26. The Court points out that in a number of cases in which an applicant died in the course of the proceedings, it has taken into account the statements of the applicant’s heirs or of close family members expressing the wish to pursue the proceedings (see, for example, Deweer v. Belgium , 27 February 1980, §§ 37-38, Series A no. 35; X v. the United Kingdom , 5 November 1981, § 32, Series A no. 46; Vocaturo v. Italy , 24 May 1991, § 2, Series A no. 206-C; G. v. Italy , 27 February 1992, § 2, Series A no. 228-F; Pandolfelli and Palumbo v. Italy , 27 February 1992, § 2, Series A no. 231 ‑ B; X v. France , 31 March 1992, § 26, Series A no. 234-C; Raimondo v. Italy , 22 February 1994, § 2, Series A no. 281-A; Malhous v. the Czech Republic (dec.) [GC], no. 33071/96, ECHR 2000-XII; and contrast Scherer v. Switzerland , 25 March 1994, §§ 31-32, Series A no. 287).

27. In the instant case the Court notes that Mr Panayotis Zolotas is the applicant’s son and joint heir to his estate by intestate succession, and that the right protected by Article 1 of Protocol No. 1 is eminently transferable. Mr P. Zolotas therefore has a legitimate interest which gives him standing to complain on behalf of his deceased father.

II. ALLEGED VIOLATION OF ARTICLE 1 OF PROTOCOL No. 1

28. The applicant complained that the domestic civil courts, basing their findings on the twenty-year limitation period laid down by the Civil Code and on Legislative Decree no. 1195/1942, had held that his claims vis-à-vis the bank where he held an account were time-barred and that the balance of the account went to the State, as the ultimate beneficiary of dormant bank accounts.
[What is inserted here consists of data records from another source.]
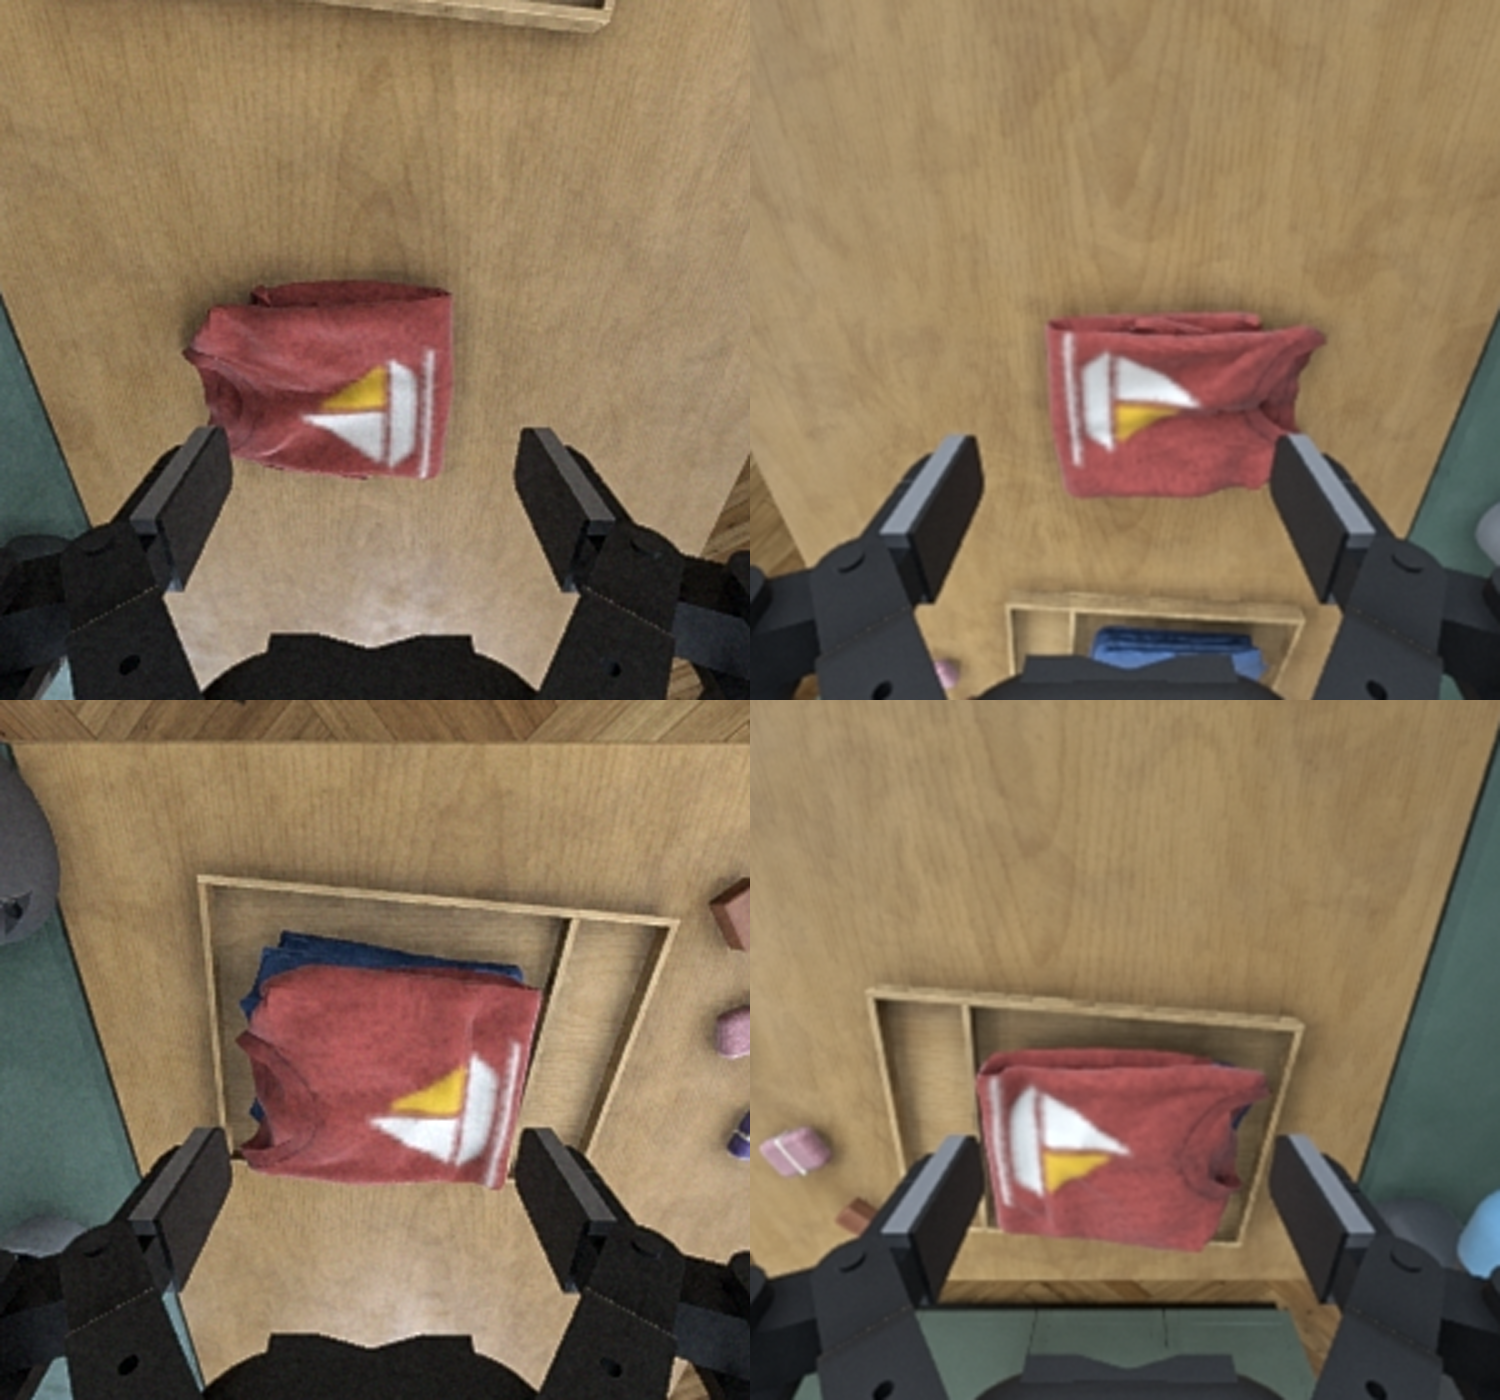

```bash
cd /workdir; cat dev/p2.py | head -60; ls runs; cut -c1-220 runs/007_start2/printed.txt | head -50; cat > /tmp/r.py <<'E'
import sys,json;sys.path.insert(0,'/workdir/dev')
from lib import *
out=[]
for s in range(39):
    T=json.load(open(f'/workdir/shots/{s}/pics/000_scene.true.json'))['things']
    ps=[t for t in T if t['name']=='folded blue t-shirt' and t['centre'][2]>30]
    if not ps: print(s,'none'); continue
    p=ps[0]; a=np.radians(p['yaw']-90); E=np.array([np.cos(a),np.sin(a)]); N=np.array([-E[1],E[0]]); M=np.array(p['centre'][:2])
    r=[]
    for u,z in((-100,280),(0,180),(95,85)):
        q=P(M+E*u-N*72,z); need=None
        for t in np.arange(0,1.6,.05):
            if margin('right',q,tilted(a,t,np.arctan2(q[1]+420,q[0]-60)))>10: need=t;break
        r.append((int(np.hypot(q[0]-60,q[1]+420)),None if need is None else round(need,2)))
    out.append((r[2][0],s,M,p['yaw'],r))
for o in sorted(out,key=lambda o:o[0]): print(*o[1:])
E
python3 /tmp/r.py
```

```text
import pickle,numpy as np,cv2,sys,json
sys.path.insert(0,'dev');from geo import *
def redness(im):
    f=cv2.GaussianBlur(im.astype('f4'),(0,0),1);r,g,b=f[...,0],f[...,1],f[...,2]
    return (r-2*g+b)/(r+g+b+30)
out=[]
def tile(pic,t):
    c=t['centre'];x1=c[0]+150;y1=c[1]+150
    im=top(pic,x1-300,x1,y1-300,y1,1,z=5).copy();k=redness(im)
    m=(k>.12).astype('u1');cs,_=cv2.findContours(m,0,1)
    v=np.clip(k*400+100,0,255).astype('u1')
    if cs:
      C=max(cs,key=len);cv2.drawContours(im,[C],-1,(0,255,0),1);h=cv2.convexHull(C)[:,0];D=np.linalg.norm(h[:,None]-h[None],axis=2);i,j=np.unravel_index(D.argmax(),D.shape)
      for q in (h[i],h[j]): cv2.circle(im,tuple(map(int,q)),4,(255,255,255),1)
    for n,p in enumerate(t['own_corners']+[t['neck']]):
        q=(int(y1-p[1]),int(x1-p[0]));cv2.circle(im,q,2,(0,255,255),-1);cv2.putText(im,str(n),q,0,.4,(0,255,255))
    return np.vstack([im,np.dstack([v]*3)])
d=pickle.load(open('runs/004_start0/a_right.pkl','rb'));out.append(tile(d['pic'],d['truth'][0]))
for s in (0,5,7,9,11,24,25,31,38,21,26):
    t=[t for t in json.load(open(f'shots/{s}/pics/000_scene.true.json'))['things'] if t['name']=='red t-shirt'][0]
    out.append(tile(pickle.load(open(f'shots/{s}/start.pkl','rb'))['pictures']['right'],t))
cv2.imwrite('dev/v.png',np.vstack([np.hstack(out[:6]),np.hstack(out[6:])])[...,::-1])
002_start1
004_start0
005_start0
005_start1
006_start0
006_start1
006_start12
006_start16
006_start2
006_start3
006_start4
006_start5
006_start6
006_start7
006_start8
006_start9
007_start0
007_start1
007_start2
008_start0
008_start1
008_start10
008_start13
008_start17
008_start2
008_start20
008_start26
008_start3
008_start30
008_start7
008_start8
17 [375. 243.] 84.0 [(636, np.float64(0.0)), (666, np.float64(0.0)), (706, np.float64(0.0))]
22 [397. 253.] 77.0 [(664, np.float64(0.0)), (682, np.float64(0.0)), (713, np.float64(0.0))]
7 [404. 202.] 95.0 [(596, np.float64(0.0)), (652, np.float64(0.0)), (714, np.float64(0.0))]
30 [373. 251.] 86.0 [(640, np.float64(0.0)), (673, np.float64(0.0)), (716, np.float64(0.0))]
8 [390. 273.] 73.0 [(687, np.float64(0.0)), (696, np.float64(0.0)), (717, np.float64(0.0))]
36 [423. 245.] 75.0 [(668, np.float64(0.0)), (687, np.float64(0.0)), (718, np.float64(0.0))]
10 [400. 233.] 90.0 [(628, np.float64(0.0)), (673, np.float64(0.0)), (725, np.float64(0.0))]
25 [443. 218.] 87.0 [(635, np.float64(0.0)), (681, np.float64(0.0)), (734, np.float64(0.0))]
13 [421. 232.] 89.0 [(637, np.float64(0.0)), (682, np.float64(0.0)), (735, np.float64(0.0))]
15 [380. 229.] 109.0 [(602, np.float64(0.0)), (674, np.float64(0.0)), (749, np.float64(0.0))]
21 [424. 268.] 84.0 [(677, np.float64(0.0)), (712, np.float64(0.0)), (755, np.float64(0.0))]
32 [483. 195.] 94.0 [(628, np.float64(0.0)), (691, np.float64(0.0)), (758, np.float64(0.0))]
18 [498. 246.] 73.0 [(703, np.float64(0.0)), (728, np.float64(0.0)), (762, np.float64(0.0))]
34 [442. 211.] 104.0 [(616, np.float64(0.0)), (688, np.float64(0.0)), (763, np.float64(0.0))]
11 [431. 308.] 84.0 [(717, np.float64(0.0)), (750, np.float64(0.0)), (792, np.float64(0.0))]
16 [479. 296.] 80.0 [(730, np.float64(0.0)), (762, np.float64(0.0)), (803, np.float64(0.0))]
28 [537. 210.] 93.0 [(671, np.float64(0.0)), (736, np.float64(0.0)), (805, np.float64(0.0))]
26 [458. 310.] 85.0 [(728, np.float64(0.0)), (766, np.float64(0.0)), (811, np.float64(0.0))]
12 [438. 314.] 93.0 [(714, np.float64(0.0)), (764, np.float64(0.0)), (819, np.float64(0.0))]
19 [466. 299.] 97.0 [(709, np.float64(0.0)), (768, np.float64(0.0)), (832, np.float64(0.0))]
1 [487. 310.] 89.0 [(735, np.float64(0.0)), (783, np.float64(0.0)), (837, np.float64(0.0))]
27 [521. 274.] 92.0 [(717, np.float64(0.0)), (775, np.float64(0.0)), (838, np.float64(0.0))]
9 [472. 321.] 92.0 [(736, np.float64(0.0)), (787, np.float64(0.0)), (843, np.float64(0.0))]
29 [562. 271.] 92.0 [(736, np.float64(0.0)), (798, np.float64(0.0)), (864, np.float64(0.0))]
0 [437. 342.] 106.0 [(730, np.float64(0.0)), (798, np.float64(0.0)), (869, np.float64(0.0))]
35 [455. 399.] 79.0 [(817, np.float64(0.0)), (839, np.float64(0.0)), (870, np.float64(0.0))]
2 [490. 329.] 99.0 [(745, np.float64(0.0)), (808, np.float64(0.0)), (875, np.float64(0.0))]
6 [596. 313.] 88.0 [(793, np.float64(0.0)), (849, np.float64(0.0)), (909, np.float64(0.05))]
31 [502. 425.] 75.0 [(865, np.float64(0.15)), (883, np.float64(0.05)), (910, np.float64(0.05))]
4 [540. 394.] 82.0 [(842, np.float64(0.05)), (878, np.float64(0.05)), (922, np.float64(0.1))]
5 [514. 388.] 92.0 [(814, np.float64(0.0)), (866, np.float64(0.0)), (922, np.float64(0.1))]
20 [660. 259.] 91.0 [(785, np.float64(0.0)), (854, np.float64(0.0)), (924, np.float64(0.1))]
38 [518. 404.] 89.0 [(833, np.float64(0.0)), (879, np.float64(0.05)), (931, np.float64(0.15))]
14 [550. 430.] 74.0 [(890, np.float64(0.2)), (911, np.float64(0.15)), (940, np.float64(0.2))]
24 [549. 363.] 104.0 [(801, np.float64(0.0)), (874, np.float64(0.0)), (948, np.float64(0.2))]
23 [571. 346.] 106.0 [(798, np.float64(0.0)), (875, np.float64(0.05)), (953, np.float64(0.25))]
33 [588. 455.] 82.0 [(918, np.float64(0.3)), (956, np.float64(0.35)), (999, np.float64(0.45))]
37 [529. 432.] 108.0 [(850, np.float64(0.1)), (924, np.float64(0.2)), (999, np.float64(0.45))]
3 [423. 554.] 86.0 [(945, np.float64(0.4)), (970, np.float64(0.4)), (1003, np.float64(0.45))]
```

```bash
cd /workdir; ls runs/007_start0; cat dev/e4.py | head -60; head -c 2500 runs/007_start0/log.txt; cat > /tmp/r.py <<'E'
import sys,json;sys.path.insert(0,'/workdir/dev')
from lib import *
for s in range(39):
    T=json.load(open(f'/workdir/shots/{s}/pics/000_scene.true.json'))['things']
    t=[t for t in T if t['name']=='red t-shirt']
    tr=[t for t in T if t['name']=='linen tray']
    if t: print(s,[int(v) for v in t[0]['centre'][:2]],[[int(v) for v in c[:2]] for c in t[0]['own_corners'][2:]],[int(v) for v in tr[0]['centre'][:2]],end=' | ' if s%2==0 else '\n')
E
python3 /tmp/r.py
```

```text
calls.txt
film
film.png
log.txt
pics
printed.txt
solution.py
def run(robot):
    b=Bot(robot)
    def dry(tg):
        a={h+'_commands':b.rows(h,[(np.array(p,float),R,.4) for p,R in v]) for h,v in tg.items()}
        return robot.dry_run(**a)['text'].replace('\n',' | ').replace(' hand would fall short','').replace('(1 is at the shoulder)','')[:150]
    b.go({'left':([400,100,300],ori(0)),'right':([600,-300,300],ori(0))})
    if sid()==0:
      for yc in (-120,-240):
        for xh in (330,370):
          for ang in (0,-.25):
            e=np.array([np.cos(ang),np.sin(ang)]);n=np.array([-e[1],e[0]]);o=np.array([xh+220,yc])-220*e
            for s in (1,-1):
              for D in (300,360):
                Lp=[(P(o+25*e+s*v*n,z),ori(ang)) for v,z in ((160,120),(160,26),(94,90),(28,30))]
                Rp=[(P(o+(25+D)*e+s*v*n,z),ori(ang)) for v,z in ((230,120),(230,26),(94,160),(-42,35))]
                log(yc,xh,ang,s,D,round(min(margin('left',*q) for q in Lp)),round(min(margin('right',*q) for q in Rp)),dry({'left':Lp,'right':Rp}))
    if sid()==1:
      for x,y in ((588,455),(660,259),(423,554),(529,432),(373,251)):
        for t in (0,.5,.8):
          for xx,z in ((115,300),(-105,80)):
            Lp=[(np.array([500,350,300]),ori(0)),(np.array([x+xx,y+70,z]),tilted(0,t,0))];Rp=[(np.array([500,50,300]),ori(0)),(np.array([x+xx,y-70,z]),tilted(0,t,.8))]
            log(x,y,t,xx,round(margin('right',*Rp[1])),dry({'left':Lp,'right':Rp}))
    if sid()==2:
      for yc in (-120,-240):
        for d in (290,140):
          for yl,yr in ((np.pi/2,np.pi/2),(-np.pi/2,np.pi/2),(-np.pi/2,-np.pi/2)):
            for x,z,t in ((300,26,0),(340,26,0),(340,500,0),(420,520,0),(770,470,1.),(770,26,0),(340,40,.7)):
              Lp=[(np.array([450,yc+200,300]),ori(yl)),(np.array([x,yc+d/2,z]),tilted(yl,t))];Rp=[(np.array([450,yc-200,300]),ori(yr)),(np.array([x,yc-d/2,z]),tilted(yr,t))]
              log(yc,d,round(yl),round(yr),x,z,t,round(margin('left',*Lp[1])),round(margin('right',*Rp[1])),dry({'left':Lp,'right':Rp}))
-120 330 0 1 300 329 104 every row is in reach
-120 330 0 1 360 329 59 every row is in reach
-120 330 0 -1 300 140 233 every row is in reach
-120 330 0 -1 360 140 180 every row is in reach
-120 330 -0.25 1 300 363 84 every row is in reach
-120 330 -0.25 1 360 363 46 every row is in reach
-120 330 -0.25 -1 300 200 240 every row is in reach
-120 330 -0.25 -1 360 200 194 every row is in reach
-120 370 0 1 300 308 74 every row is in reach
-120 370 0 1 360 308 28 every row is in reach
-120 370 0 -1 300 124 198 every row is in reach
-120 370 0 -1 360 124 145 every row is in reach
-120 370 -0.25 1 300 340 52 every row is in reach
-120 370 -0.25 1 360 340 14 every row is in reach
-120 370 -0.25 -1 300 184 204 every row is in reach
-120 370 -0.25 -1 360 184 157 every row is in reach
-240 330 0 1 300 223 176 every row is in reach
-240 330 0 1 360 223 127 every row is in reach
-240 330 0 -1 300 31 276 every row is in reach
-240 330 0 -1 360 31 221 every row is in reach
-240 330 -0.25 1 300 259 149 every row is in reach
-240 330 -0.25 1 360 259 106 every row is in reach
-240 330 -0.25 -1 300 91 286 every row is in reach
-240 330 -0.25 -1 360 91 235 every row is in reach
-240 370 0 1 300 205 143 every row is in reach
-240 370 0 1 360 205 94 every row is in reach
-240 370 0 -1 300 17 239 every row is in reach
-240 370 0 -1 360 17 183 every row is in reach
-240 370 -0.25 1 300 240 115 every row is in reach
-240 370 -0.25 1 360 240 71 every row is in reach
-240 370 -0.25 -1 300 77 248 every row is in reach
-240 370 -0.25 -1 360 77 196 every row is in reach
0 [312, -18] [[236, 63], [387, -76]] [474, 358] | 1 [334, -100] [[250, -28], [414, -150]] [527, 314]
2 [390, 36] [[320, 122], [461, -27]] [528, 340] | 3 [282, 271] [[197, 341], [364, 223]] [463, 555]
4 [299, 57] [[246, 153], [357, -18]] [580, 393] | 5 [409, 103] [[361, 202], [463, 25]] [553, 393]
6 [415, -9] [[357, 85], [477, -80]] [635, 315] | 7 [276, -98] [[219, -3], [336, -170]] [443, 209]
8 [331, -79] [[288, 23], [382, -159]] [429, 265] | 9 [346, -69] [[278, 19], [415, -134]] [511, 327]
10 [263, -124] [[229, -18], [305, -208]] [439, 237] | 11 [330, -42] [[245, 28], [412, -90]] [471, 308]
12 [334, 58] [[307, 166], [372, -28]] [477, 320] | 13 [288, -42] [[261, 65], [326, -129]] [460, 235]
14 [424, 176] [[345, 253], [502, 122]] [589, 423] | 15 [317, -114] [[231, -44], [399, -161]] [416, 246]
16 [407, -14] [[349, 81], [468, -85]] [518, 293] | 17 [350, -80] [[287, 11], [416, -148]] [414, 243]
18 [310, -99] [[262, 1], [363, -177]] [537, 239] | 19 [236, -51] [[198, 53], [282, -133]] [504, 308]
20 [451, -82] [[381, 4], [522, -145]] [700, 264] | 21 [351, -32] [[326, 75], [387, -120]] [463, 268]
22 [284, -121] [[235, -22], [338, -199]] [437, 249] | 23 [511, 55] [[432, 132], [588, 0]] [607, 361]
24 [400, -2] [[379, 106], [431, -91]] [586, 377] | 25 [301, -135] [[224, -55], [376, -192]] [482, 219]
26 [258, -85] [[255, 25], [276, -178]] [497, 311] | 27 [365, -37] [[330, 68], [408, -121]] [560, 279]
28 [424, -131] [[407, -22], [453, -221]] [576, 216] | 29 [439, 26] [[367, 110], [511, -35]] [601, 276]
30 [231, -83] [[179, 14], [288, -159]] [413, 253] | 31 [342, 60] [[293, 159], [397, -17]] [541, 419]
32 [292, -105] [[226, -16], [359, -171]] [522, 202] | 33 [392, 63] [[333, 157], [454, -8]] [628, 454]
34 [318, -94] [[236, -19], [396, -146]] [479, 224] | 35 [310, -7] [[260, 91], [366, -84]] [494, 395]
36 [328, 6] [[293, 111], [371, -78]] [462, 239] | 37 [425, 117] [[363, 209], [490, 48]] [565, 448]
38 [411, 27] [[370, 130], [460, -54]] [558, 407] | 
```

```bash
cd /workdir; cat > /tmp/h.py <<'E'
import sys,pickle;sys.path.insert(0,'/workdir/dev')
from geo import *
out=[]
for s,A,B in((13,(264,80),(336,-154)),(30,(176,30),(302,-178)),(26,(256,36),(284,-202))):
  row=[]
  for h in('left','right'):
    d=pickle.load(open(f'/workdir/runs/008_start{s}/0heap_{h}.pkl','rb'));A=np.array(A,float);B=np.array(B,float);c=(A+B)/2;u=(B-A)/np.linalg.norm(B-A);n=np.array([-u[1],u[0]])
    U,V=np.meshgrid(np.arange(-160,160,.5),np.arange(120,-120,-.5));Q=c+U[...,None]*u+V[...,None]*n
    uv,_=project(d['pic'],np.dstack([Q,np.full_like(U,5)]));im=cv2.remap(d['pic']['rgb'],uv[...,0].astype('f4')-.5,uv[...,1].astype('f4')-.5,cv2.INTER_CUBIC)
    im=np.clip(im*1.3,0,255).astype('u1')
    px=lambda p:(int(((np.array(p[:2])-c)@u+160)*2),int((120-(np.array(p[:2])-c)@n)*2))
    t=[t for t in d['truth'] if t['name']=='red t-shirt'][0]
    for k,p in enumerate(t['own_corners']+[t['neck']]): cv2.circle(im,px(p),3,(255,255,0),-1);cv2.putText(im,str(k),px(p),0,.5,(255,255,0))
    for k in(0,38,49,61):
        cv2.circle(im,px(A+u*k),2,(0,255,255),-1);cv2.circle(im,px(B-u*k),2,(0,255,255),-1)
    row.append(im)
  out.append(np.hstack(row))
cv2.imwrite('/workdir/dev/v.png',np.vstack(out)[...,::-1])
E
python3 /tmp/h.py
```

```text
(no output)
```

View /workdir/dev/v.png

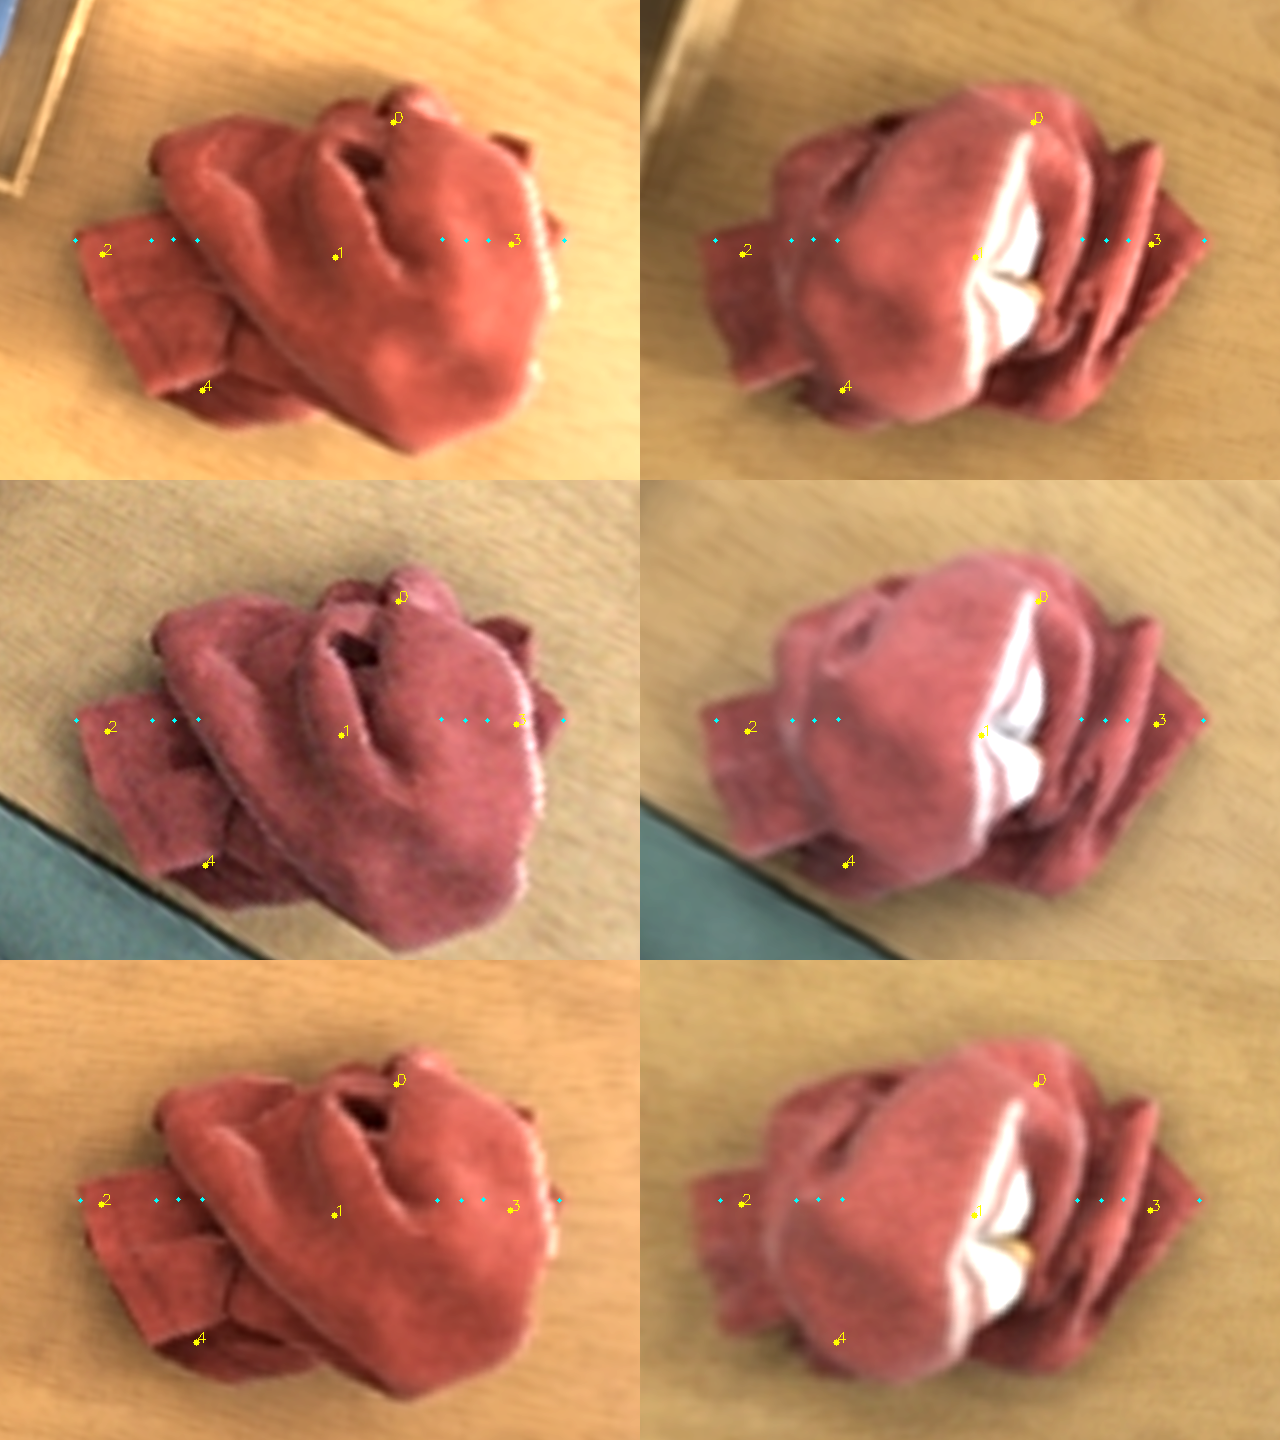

He alleged a violation of Article 1 of Protocol No. 1, which provides:

“Every natural or legal person is entitled to the peaceful enjoyment of his possessions. No one shall be deprived of his possessions except in the public interest and subject to the conditions provided for by law and by the general principles of international law.

The preceding provisions shall not, however, in any way impair the right of a State to enforce such laws as it deems necessary to control the use of property in accordance with the general interest or to secure the payment of taxes or other contributions or penalties.”

...

B. Merits

1. The parties’ submissions

(a) The Government

30. The Government stressed that the main aim of Legislative Decree no. 1195/1942 was to serve the general interest by preventing banks, limited companies and other legal entities from collecting the capital or income from securities when the holders of the securities had remained inactive; this was due in most cases to their having died without descendants or having decided to renounce their claims.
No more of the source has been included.